SCOTUS found there are virtually no constitutional limits on the government's power to bar non-citizen spouses of American citizens entering the country AFP

The U.S. Supreme Court recently found there are virtually no constitutional limits on the federal government's power to bar non-citizen spouses of American citizens entering the country as part of the hotly contested court case Department of State v. Muñoz. The decision may set a detrimental precedent for migrant families seeking to reunite with their loved ones, a new analysis by Slate argues.

The case centers on Sandra Muñoz, a U.S. citizen whose husband, Salvadorian Luis Asencio-Cordero, was barred from entering the U.S. to come live with her because U.S. consular officers claimed he had ties to the MS-13 criminal drug gang.

Muñoz then filed a lawsuit claiming that, given the constitutional right to marriage was implicated, the State Department was at the very least required to reveal the evidence that supposedly proved her husband's connection to the gang.

The wife eventually won the U.S. Court of Appeals for the 9th Circuit, which ruled that she was entitled to a meaningful explanation for the denial within a reasonable period of time. However, the Biden administration sought further review, putting it at the Supreme Court's doorstep, which later reversed the lower-court's decision.

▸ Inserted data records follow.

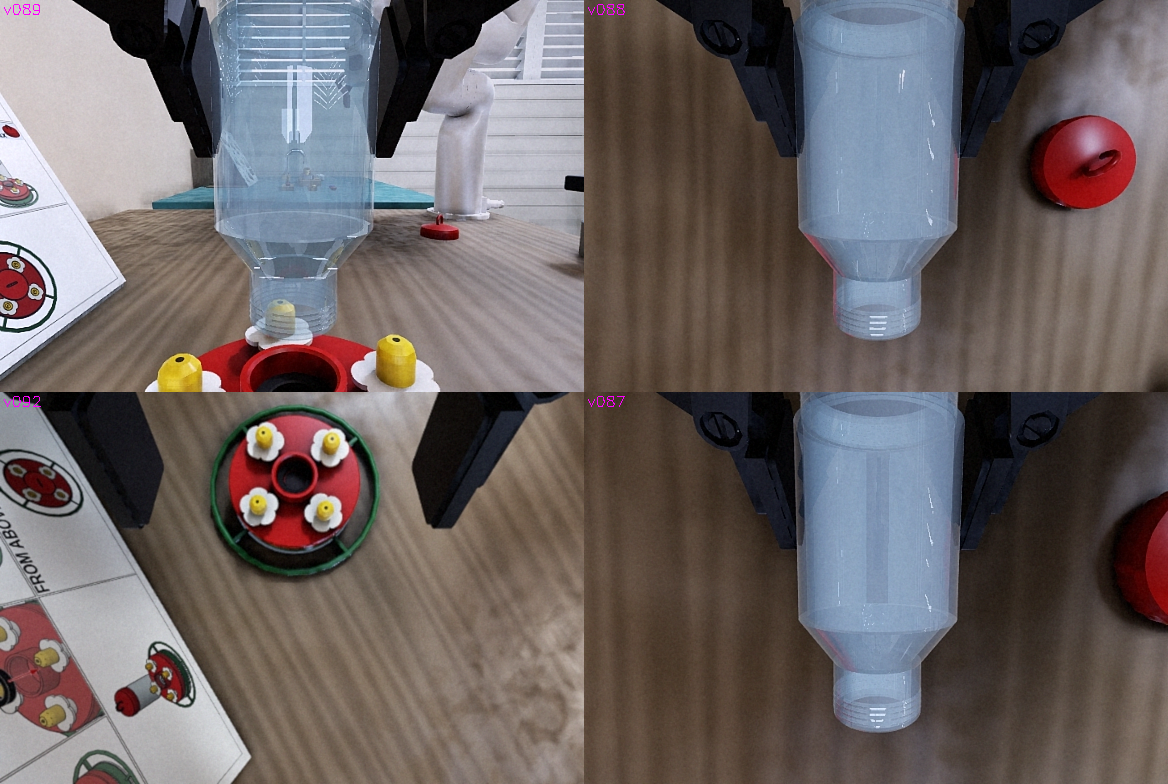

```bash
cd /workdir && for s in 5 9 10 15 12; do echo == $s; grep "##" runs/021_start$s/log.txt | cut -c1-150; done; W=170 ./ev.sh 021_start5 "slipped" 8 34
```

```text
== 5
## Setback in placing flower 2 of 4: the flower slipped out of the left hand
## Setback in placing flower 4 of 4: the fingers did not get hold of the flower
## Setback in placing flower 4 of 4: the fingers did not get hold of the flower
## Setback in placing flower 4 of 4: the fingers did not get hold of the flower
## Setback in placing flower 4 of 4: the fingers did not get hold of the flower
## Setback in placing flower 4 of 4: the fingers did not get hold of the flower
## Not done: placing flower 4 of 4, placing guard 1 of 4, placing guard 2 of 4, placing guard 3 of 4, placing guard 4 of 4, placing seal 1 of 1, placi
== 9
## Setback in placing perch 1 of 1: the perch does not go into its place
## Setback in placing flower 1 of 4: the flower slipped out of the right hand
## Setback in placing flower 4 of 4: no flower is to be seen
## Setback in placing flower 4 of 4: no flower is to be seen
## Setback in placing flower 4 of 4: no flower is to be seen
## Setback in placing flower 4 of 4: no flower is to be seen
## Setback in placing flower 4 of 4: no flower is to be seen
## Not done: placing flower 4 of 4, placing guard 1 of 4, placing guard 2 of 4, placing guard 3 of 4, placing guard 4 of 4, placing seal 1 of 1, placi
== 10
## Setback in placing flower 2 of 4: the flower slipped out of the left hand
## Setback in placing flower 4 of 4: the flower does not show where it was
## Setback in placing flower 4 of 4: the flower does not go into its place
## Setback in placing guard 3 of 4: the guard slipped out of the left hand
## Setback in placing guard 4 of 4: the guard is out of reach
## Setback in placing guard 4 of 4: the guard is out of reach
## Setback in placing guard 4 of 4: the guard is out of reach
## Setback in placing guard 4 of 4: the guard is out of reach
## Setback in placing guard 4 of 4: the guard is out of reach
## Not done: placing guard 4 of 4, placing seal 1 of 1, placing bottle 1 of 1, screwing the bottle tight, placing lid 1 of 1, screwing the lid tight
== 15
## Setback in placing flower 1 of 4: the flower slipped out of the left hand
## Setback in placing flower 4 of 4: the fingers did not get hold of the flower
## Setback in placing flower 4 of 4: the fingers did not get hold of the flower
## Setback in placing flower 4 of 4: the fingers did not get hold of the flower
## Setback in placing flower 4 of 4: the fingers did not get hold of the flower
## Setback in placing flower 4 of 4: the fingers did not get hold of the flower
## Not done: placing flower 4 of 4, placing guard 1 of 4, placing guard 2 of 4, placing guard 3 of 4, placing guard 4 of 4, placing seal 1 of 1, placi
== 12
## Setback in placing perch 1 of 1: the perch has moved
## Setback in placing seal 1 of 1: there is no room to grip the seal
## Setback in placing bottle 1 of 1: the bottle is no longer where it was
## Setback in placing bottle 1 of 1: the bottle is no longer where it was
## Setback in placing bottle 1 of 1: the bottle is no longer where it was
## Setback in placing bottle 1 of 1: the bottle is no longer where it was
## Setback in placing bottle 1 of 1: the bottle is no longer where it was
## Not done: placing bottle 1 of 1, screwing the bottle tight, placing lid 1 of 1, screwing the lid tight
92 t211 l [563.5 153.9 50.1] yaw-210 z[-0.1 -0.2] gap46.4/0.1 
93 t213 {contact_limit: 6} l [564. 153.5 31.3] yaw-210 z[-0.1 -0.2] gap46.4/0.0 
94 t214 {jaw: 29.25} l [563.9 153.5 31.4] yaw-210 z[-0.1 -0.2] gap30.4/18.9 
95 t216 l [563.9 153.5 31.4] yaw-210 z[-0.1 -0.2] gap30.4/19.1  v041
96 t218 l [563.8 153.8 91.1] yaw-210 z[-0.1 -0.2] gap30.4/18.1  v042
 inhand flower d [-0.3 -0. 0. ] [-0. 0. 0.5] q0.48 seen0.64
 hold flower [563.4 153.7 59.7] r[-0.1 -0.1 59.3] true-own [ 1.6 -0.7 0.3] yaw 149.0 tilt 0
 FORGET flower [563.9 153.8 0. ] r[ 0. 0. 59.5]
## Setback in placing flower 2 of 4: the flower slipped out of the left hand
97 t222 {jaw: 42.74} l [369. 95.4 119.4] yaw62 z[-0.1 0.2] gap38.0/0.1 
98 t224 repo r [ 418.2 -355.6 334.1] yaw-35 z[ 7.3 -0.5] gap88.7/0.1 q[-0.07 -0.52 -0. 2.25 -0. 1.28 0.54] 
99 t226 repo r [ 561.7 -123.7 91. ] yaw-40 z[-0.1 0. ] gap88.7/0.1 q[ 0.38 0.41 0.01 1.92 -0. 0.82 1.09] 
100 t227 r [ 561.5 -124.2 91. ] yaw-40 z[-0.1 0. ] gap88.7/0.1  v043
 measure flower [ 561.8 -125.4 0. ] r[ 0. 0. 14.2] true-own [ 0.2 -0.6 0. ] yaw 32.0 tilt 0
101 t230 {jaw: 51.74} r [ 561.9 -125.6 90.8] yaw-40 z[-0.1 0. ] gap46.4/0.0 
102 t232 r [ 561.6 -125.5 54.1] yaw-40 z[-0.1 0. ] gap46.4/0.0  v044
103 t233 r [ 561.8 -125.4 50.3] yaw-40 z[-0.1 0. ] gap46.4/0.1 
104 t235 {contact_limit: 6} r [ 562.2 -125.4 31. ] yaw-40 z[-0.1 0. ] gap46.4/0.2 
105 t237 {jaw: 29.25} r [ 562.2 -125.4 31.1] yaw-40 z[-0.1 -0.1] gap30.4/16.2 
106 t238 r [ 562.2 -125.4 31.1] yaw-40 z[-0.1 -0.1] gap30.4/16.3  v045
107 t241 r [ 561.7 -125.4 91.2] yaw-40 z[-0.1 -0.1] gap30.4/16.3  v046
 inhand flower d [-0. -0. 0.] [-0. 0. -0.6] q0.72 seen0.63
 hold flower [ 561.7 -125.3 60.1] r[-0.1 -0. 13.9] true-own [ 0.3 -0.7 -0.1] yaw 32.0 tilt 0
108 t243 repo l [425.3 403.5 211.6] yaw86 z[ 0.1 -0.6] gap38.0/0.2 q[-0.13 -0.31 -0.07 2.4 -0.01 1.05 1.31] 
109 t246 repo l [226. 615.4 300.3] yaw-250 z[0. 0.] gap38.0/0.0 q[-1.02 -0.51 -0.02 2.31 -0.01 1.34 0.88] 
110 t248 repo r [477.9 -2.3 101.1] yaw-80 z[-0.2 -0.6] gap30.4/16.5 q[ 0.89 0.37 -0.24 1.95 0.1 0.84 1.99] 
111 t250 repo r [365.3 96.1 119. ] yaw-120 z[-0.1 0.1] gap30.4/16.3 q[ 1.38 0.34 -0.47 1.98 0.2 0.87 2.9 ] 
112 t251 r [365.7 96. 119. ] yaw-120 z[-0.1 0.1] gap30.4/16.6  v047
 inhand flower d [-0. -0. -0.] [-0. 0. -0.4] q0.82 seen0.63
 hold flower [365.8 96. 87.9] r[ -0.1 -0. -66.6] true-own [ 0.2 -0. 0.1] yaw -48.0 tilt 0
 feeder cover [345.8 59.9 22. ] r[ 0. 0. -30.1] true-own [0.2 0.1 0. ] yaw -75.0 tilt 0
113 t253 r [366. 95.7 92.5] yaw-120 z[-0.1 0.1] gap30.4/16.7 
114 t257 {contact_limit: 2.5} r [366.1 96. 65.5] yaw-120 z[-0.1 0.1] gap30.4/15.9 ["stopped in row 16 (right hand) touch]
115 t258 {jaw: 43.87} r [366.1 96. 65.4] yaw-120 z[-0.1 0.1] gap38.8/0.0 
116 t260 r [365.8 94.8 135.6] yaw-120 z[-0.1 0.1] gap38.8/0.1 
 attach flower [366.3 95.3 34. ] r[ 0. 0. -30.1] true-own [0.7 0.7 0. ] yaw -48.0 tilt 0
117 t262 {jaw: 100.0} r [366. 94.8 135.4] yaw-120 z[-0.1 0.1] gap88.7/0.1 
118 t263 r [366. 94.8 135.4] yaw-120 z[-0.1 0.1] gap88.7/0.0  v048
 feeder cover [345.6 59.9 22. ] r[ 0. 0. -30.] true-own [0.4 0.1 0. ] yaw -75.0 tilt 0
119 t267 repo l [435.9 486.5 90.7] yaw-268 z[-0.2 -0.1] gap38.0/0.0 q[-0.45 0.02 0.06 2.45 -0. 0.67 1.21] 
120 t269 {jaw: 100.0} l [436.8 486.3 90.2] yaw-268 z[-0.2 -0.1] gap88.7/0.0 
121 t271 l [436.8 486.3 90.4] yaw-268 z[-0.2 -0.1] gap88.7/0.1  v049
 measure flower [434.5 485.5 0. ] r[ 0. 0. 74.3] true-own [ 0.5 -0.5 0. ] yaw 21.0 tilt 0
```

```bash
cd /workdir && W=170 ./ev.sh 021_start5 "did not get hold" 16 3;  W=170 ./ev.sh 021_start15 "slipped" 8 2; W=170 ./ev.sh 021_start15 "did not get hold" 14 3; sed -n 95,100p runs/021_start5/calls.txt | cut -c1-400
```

Some consider the decision to be a setback for those advancing the constitutional rights of immigrants and their American family members more generally, as the decision rules that spouses have no right to any explanation as to why their partners have been denied entry, even when the decision forecloses the family's opportunity to unite in the U.S., Slate says.

At the same time, Slate analyzes that the ruling may discourage many families from coming forward to legalize their status, since Asencio-Cordero was already in the U.S. living with his wife and child before the couple applied for lawful residence. Immigration advocate leaders agree.

"This is a disheartening decision that strips U.S. citizens of the ability to challenge an erroneous denial by a consular officer in a court of law," Kelli Stump, President of the American Immigration Lawyers Association (AILA), wrote in a recently published statement.

"Although hopefully not the case, this decision could further embolden individual, non-attorney consular officers to act erratically as it strengthens the doctrine of nonreviewability. This lack of due process could unfairly deny many U.S. citizens the opportunity to live in this country with their spouses and will result in the unnecessary family separations or subject the U.S. citizens to arbitrariness of the immigration laws of other countries," she continued.

Interestingly, Muñoz's decision, which came as a result of the Biden administration's request to the Supreme Court, came the same week that President Biden announced a new policy to protect undocumented spouses of U.S. citizens from deportation, considered to be one of the most liberal policies regarding immigrants.